Schipper dan Vincent (2003) mengelompokkan konstruk kualitas laba dan
pengukurannya berdasarkan cara menentukan kualitas laba. Yaitu berdasarkan
sifat runtun-waktu laba, kualitas laba meliputi: persistensi, prediktabilitas
(kemampuan prediksi), dan variabilitas, serta berdasarkan kualitas.
2.1.5 Karakteristik Kualitas Laba
Laba bersih (net earnings) adalah merupakan titik awal dalam melakukan
penilaian terhadap kualitas laba.
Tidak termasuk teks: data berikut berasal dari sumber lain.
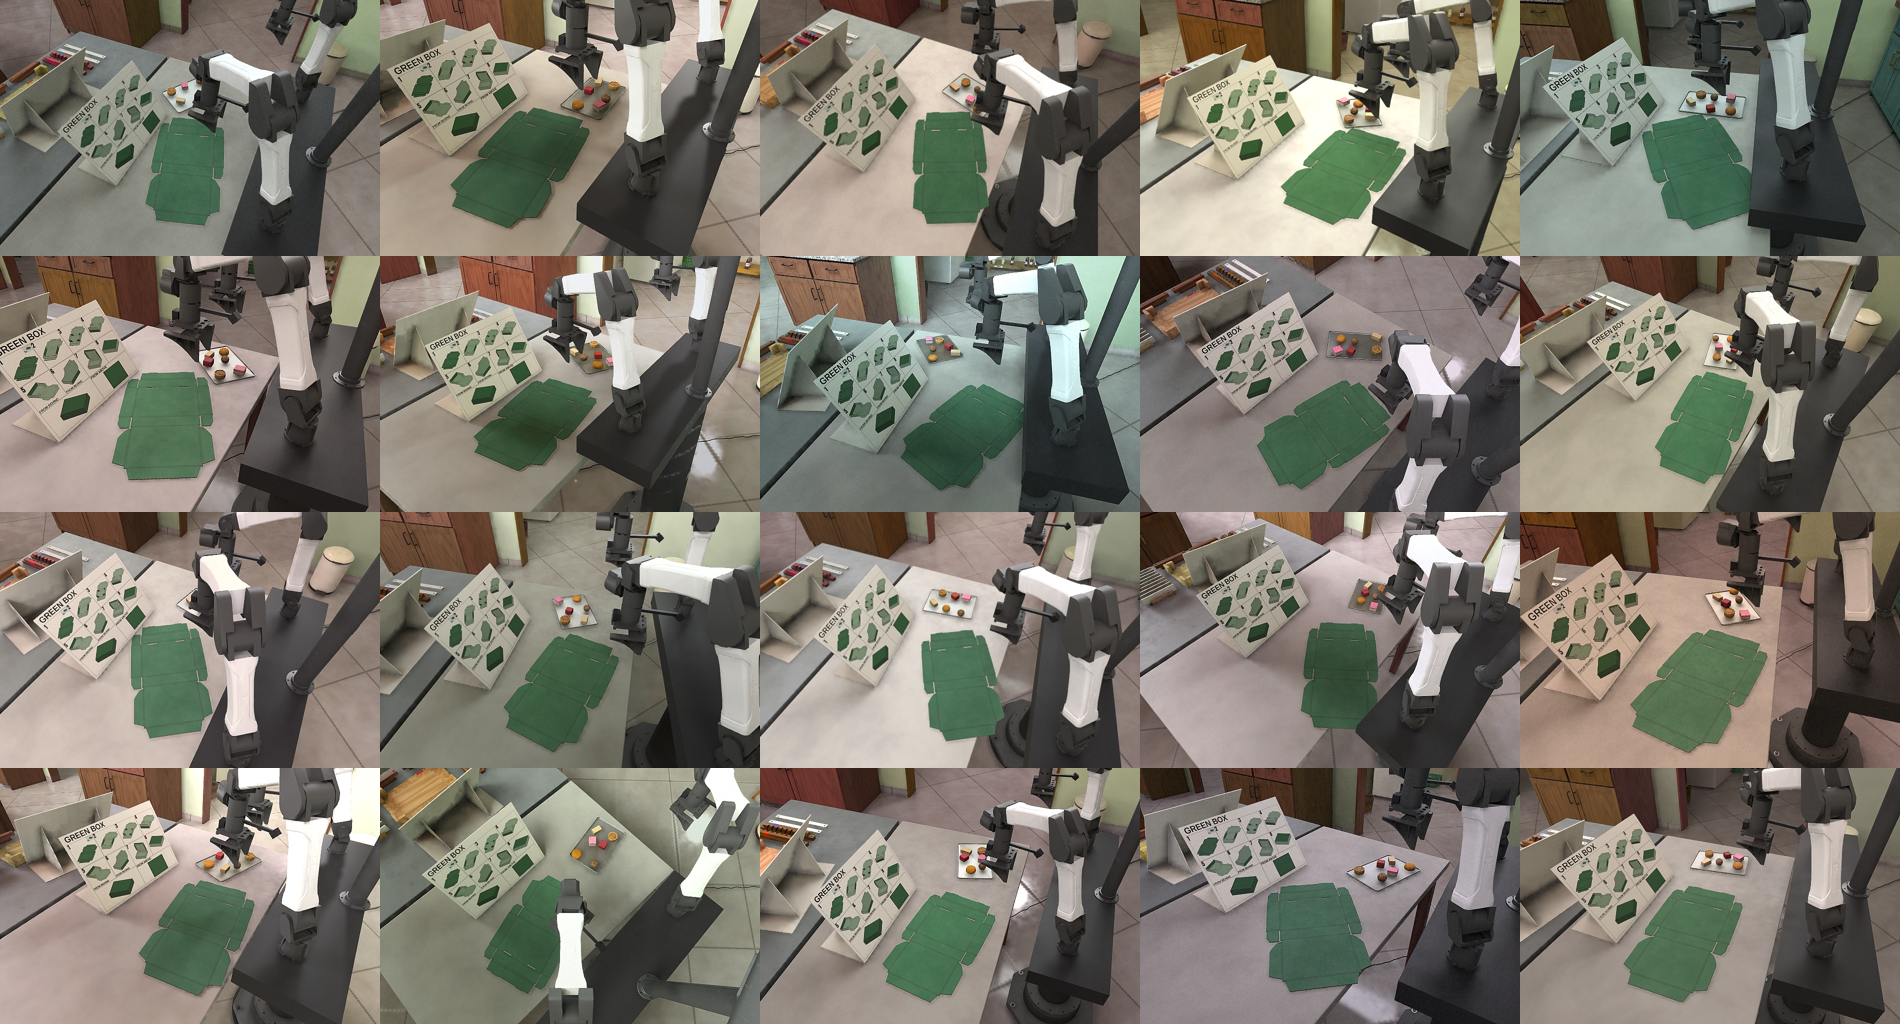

Tujuan analisis yang berbeda, akan menyebabkan
7
pertimbangan-pertimbangan yang berbeda mengenai karakteristik dari suatu laba.
Kualitas laba mengacu pada kemampuan laba yang dilaporkan untuk
mencerminkan kebenaran laba perusahaan, serta kegunaan laba yang dilaporkan
untuk memprediksi laba masa depan (Bellovary. dkk , 2005). Kualitas laba
merupakan informasi penting yang dapat digunakan oleh publik dan dapat
digunakan oleh investor untuk menilai perusahaan.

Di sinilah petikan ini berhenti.